In the tundras the availability of sunlight is quite limited throughout the year. Even in the summer (6 to 8 weeks) the availability of light is similar to a cloudy day.

This time of greatest amount of available light coincides with the reproductive season, which lasts between 50 and 60 days.


When it comes to rainfall, these areas are practically desert places. Precipitation is very low and usually occurs in the form of snow.

For example, in Arctic tundra rainfall can be as high as 25 to 35 cm (including snowmelt).

Biotic factors

In contrast to abiotic factors, biotics are represented by the set of living beings in an area. Examples of biotic elements are bacteria, fungi, plants and animals.

In the tundra the biodiversity is lower compared to other biomes. Even some tundras are more diverse than others and this is due in part to abiotic factors that govern the different areas where they are found. Below we will detail the plant and animal biotic diversity according to the type of tundra:



The presence of permafrost limits the development of deep roots and, in turn, restricts the shape and structure of the plants that can thrive in this and all types of tundra that possess it.

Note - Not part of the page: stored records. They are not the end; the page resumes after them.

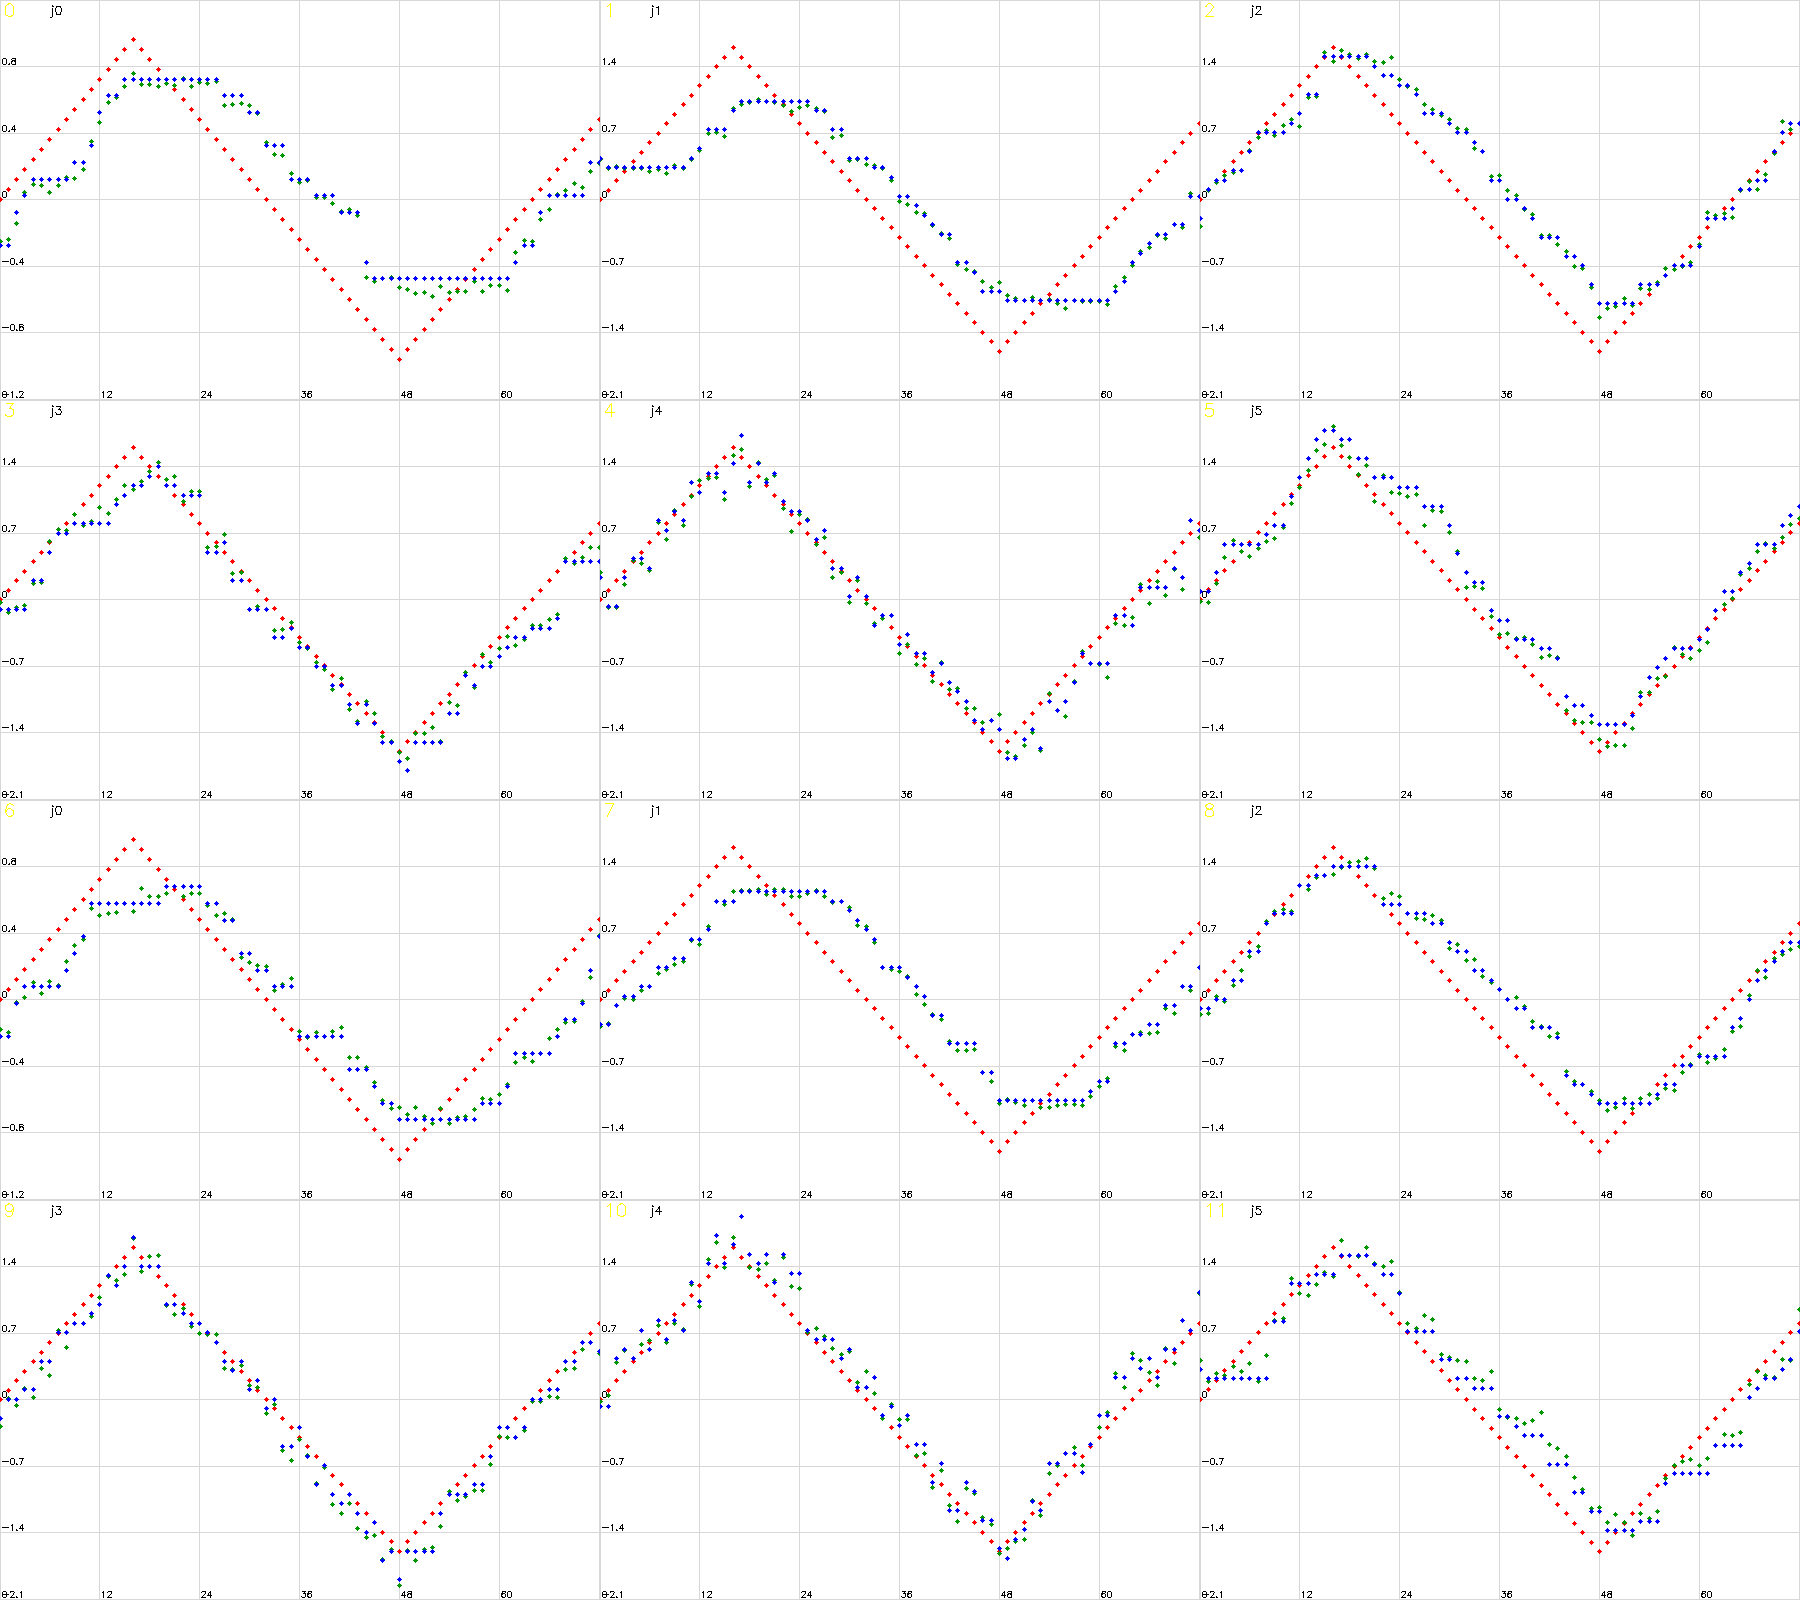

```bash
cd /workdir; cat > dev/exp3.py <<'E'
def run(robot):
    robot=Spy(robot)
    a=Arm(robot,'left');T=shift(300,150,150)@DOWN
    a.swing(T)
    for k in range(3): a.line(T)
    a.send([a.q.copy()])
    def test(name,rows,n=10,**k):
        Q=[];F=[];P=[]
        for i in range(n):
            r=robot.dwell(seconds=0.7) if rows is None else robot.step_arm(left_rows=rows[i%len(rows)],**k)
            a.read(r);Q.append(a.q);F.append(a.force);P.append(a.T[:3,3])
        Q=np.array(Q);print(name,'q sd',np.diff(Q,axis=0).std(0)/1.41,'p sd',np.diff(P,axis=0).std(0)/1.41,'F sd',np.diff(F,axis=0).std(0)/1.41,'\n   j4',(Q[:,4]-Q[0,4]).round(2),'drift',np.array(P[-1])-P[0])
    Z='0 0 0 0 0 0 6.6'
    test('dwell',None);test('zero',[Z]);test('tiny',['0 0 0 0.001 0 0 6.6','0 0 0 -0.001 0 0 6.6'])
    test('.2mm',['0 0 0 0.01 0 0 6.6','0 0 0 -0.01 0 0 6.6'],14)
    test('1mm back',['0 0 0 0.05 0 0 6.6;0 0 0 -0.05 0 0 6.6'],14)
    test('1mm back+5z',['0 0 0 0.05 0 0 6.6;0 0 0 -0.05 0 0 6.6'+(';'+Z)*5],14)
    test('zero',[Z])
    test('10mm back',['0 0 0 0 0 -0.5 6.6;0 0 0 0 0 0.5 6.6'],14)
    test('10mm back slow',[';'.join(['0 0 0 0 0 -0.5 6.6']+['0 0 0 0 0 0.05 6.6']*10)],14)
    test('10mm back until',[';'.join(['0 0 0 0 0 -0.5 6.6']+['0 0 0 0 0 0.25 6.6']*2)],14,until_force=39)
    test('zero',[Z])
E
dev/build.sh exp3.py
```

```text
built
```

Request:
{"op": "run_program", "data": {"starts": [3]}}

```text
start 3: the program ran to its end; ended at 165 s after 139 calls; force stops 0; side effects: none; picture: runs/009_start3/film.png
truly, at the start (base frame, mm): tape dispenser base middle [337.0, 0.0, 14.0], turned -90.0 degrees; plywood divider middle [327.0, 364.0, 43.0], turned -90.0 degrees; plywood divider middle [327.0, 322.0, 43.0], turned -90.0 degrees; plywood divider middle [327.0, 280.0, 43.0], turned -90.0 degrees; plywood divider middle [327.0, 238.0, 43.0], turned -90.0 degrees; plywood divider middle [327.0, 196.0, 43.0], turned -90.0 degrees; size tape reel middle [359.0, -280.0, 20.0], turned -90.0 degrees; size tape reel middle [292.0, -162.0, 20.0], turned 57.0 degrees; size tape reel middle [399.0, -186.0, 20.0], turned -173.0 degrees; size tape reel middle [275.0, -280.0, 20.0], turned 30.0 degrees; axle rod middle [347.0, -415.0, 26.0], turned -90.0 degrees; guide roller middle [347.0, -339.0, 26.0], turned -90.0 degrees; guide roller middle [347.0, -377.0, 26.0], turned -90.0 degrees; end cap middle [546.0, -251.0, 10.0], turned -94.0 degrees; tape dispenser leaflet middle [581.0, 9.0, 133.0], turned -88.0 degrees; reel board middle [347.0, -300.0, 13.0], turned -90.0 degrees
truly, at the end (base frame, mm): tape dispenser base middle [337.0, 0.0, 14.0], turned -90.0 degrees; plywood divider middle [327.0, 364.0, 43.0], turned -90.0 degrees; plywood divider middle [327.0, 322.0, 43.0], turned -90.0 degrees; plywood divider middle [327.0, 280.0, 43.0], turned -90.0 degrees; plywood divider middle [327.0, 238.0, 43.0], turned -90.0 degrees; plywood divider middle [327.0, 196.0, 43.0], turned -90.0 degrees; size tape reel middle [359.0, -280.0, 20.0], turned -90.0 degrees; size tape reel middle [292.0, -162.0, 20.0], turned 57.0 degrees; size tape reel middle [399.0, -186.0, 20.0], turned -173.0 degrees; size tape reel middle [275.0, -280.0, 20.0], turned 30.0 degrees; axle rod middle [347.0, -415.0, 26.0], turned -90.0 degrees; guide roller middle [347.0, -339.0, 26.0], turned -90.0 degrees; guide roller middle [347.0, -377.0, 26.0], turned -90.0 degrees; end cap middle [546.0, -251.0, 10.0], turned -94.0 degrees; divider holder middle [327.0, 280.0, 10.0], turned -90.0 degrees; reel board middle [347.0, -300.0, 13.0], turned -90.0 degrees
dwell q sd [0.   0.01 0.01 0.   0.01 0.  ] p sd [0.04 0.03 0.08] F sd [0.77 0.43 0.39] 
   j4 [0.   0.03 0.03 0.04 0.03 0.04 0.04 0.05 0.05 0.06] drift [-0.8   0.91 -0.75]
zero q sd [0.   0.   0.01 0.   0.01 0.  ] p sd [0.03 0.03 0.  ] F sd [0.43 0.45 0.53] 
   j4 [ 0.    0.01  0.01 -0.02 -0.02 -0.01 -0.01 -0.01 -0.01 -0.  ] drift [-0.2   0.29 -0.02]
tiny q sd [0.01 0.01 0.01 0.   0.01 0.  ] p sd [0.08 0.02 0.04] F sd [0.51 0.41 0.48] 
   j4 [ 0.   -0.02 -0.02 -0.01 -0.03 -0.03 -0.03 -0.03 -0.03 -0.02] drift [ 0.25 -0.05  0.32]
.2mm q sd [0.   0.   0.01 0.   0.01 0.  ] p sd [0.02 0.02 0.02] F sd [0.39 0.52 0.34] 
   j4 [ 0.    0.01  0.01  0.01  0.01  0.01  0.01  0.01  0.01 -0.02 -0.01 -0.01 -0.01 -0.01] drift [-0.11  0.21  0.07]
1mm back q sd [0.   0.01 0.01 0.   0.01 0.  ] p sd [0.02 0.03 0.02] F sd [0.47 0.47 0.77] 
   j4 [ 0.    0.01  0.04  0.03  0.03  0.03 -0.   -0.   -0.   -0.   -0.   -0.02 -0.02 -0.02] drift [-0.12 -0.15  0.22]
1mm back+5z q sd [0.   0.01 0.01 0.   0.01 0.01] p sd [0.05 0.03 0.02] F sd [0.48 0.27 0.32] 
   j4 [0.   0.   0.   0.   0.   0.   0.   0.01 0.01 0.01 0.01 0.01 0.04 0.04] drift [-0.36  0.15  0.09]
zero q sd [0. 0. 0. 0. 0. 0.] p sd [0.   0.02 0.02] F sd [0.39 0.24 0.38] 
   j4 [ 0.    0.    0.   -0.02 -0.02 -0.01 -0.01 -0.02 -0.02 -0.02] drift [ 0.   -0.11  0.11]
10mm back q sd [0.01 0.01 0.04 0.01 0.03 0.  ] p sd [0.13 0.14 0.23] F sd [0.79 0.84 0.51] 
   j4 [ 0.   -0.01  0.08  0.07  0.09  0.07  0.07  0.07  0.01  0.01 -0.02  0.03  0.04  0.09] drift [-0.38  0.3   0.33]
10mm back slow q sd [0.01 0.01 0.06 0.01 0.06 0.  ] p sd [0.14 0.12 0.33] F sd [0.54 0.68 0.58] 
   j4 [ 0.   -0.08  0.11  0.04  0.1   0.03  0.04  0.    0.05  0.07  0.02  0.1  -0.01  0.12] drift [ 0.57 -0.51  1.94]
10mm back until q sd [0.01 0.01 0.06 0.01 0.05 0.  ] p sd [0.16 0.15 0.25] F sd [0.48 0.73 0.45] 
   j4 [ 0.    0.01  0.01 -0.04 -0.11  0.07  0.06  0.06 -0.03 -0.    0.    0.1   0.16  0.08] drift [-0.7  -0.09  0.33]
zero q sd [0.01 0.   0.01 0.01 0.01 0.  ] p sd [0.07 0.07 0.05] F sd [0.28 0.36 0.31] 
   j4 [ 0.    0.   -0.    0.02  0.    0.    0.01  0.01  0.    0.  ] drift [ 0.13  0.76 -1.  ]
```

At least 1,700 species of plants have been described for the Arctic tundra, among which at least 400 varieties of flowering plants, grasses, shrubs, some liverworts, mosses and even lichens stand out.

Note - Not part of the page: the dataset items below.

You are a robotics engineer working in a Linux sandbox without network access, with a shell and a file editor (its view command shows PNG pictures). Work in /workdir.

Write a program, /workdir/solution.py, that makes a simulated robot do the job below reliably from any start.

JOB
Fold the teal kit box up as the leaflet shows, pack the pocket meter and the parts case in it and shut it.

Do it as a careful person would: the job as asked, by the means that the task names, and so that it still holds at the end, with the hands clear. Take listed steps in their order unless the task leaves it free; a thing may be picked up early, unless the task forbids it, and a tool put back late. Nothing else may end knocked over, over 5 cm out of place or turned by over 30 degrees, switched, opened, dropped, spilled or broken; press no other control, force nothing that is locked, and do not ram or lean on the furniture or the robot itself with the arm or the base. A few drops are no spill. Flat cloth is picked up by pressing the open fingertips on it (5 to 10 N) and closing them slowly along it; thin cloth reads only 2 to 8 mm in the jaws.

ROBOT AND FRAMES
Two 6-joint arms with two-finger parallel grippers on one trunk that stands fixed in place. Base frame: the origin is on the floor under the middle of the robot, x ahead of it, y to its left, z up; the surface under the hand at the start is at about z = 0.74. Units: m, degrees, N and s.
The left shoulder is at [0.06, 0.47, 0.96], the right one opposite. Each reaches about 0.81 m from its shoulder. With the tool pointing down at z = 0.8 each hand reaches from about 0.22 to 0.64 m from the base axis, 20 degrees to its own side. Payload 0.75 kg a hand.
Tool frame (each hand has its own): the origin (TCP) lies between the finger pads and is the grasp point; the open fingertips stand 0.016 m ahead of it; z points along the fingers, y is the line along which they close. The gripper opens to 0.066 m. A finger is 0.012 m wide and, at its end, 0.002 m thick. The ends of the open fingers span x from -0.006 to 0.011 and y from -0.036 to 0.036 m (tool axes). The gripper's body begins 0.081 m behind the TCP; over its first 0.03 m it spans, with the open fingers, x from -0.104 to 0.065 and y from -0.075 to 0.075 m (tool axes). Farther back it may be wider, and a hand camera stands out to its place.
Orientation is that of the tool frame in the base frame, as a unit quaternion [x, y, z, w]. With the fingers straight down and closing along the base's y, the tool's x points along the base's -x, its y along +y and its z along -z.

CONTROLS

With regard to fauna, the Arctic tundra is low in animal biodiversity but with relatively large populations of each species.

About 48 species of mammals have been reported, such as reindeer, oxen, wolves, polar bears, free arctic and arctic foxes, among others.



A study carried out in 2004 indicated that the Antarctic flora is represented by more than 1200 species of plant organisms, among which are more than 300 types of lichens, a hundred mosses and 700 species of rock, aquatic and soil algae. There are very few species of flowering plants and grasses.


In this region, whose surface is mainly covered with ice, several species of mammals and birds have been described that alternate their life in the water and on the coast, such as the Weddel seal, the leopard seal and several species of penguins, such as the emperor. There are also small mammals introduced by man, such as rabbits and cats.



The alpine tundra presents a vegetation very similar to that of the other types of tundras (arctic and Antarctic). More than 300 species of plants are known to exist, including grasses, shrubs, hedges, and some species of mosses and lichens.


In this type of tundra, a diverse group of insect species from the Orthoptera (grasshoppers) and Coleoptera (beetles) groups, among others, has been described.

Mammal species such as marmots, goats, elk, and sheep have also been documented. As for birds, the most diverse group belongs to the Tetraonidae family.